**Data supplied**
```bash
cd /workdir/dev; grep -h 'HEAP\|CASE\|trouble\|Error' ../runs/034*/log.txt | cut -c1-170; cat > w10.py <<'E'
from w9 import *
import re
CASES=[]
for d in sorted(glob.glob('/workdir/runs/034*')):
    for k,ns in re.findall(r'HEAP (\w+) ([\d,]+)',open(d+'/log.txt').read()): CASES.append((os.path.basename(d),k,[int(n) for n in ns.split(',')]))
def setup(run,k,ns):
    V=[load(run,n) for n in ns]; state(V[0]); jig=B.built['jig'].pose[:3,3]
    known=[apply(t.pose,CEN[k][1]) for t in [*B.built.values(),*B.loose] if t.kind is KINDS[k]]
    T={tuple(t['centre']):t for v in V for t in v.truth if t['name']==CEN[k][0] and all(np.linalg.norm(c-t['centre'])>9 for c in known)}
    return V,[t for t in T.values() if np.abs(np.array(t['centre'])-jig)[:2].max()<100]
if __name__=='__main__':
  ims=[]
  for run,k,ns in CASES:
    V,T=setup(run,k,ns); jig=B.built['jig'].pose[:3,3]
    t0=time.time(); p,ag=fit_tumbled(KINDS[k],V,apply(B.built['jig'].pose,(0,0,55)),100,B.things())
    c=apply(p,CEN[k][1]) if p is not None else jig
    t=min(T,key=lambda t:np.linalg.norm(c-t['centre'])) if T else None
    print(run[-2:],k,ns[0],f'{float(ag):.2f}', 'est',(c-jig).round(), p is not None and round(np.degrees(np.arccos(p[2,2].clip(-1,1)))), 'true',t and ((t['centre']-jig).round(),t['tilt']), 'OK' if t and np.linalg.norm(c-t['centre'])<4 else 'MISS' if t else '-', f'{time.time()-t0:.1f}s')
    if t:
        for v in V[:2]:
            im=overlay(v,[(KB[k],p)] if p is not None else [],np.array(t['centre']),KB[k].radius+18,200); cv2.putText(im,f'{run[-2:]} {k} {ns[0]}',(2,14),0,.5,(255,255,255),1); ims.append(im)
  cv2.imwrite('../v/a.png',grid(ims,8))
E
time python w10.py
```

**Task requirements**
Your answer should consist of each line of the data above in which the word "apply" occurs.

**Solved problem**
    known=[apply(t.pose,CEN[k][1]) for t in [*B.built.values(),*B.loose] if t.kind is KINDS[k]]
    t0=time.time(); p,ag=fit_tumbled(KINDS[k],V,apply(B.built['jig'].pose,(0,0,55)),100,B.things())
    c=apply(p,CEN[k][1]) if p is not None else jig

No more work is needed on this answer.